OBJECTIVE: Esophageal schwannoma (ES) are rare and mostly benign neurogenic tumors. The clinical misdiagnosis rate of it is high. In this study, the clinicopathologic features of ES in mainland China were studied to better understand the disease and improve the diagnosis and treatment rate. METHODS: A systematic review was conducted in accordance with PRISMA guidelines. The keywords "esophageal schwannoma", "esophageal neurinoma" and "esophageal neurilemoma" were searched for databases such as Pubmed, EMbase, Wanfang Database and Chinese National Knowledge Infrastructure. The search time frame for database was until July 2019. Combined with our patient, the clinicopathological data and the diagnosis and treatment of ES were summarized. RESULTS: ES occurs in the upper part of the mediastinum and in the thoracic esophagus in most patients in the neck, upper and middle segments.
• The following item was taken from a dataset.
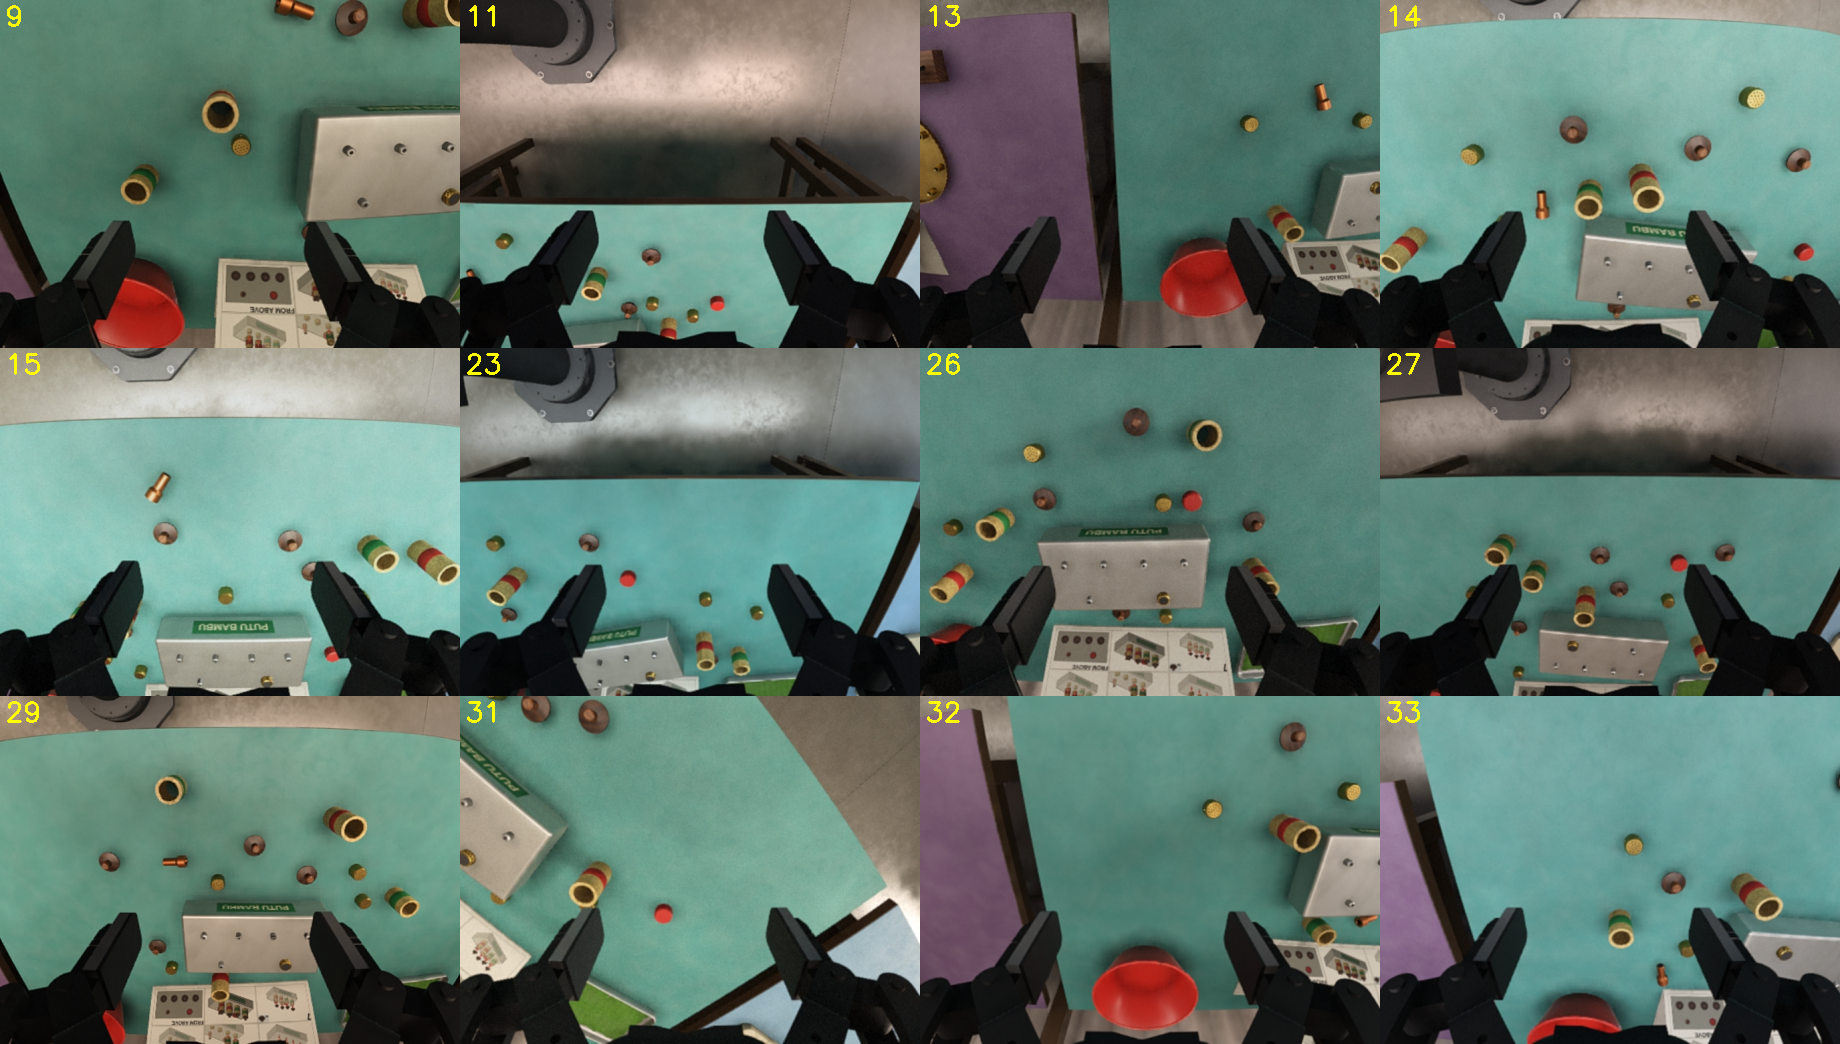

CT and PET/CT examinations can be used for diagnosis, but the differentiation value of both benign and malignant ES is similar. The histopathological findings of forceps biopsy specimens are often difficult to diagnose, and deep tissue biopsies may increase pathological accuracy. EUS-FNA is also recommended for ES diagnosis, but it may also be misdiagnosed. Pathological features include a fusiform arrangement in a palisade-like structure or a tumor cell arranged in a network to form a loose structure. ES characteristic immunohistochemistry results showed that S-100 protein has strong immunological activity. CONCLUSION: The definitive diagnosis requires immunohistochemistry, especially immunological reaction with S-100 protein. The appropriate treatment plan should be selected according to the diameter of the lesion. The overall prognosis of ES is good, but attention should be paid to follow-up.